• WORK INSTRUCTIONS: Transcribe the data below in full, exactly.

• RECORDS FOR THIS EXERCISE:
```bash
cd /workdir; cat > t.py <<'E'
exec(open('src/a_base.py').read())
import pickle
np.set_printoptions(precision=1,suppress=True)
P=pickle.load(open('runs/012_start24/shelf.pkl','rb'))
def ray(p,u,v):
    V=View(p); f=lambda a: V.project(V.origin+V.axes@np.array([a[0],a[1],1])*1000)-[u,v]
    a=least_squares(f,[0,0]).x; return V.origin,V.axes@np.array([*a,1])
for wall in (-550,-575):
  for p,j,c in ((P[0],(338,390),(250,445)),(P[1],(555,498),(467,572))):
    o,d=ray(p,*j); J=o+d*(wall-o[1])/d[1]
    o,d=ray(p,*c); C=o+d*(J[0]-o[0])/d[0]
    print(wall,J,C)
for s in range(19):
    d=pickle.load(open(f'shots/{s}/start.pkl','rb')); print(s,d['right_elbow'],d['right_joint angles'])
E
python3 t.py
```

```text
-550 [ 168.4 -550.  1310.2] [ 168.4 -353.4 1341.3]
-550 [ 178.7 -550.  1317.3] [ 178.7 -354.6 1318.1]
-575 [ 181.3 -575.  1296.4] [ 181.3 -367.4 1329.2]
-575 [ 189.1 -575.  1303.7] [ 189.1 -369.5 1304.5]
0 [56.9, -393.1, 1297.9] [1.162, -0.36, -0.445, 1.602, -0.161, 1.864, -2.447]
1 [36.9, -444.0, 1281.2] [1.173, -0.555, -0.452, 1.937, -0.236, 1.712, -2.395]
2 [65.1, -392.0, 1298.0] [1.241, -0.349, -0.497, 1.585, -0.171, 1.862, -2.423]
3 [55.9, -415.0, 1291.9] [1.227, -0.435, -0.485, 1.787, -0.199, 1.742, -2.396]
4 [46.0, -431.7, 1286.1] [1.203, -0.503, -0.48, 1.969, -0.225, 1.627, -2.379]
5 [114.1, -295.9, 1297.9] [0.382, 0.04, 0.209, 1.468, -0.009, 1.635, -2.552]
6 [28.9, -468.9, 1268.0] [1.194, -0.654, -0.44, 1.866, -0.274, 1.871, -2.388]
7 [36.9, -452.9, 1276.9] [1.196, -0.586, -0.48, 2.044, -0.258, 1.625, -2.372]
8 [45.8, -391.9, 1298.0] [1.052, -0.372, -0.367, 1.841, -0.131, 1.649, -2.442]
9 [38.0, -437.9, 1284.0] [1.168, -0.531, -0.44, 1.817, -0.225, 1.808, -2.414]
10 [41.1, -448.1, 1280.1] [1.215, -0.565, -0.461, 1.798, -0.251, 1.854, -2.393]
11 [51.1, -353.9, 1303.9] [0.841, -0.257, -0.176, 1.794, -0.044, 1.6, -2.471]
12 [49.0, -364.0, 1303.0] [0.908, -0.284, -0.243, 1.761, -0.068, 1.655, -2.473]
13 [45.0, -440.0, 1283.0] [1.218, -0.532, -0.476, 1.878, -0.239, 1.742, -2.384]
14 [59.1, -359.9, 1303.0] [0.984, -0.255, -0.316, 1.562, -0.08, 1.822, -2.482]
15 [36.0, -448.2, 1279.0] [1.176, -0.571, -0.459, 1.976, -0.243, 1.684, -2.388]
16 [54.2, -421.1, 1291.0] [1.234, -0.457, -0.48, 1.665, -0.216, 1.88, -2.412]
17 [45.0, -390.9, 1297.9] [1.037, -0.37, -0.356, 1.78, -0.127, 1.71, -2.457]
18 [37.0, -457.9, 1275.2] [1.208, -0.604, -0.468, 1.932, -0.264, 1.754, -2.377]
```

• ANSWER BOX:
```bash
cd /workdir; cat > t.py <<'E'
exec(open('src/a_base.py').read())
import pickle
np.set_printoptions(precision=1,suppress=True)
P=pickle.load(open('runs/012_start24/shelf.pkl','rb'))
def ray(p,u,v):
    V=View(p); f=lambda a: V.project(V.origin+V.axes@np.array([a[0],a[1],1])*1000)-[u,v]
    a=least_squares(f,[0,0]).x; return V.origin,V.axes@np.array([*a,1])
for wall in (-550,-575):
  for p,j,c in ((P[0],(338,390),(250,445)),(P[1],(555,498),(467,572))):
    o,d=ray(p,*j); J=o+d*(wall-o[1])/d[1]
    o,d=ray(p,*c); C=o+d*(J[0]-o[0])/d[0]
    print(wall,J,C)
for s in range(19):
    d=pickle.load(open(f'shots/{s}/start.pkl','rb')); print(s,d['right_elbow'],d['right_joint angles'])
E
python3 t.py
```

```text
-550 [ 168.4 -550.  1310.2] [ 168.4 -353.4 1341.3]
-550 [ 178.7 -550.  1317.3] [ 178.7 -354.6 1318.1]
-575 [ 181.3 -575.  1296.4] [ 181.3 -367.4 1329.2]
-575 [ 189.1 -575.  1303.7] [ 189.1 -369.5 1304.5]
0 [56.9, -393.1, 1297.9] [1.162, -0.36, -0.445, 1.602, -0.161, 1.864, -2.447]
1 [36.9, -444.0, 1281.2] [1.173, -0.555, -0.452, 1.937, -0.236, 1.712, -2.395]
2 [65.1, -392.0, 1298.0] [1.241, -0.349, -0.497, 1.585, -0.171, 1.862, -2.423]
3 [55.9, -415.0, 1291.9] [1.227, -0.435, -0.485, 1.787, -0.199, 1.742, -2.396]
4 [46.0, -431.7, 1286.1] [1.203, -0.503, -0.48, 1.969, -0.225, 1.627, -2.379]
5 [114.1, -295.9, 1297.9] [0.382, 0.04, 0.209, 1.468, -0.009, 1.635, -2.552]
6 [28.9, -468.9, 1268.0] [1.194, -0.654, -0.44, 1.866, -0.274, 1.871, -2.388]
7 [36.9, -452.9, 1276.9] [1.196, -0.586, -0.48, 2.044, -0.258, 1.625, -2.372]
8 [45.8, -391.9, 1298.0] [1.052, -0.372, -0.367, 1.841, -0.131, 1.649, -2.442]
9 [38.0, -437.9, 1284.0] [1.168, -0.531, -0.44, 1.817, -0.225, 1.808, -2.414]
10 [41.1, -448.1, 1280.1] [1.215, -0.565, -0.461, 1.798, -0.251, 1.854, -2.393]
11 [51.1, -353.9, 1303.9] [0.841, -0.257, -0.176, 1.794, -0.044, 1.6, -2.471]
12 [49.0, -364.0, 1303.0] [0.908, -0.284, -0.243, 1.761, -0.068, 1.655, -2.473]
13 [45.0, -440.0, 1283.0] [1.218, -0.532, -0.476, 1.878, -0.239, 1.742, -2.384]
14 [59.1, -359.9, 1303.0] [0.984, -0.255, -0.316, 1.562, -0.08, 1.822, -2.482]
15 [36.0, -448.2, 1279.0] [1.176, -0.571, -0.459, 1.976, -0.243, 1.684, -2.388]
16 [54.2, -421.1, 1291.0] [1.234, -0.457, -0.48, 1.665, -0.216, 1.88, -2.412]
17 [45.0, -390.9, 1297.9] [1.037, -0.37, -0.356, 1.78, -0.127, 1.71, -2.457]
18 [37.0, -457.9, 1275.2] [1.208, -0.604, -0.468, 1.932, -0.264, 1.754, -2.377]
```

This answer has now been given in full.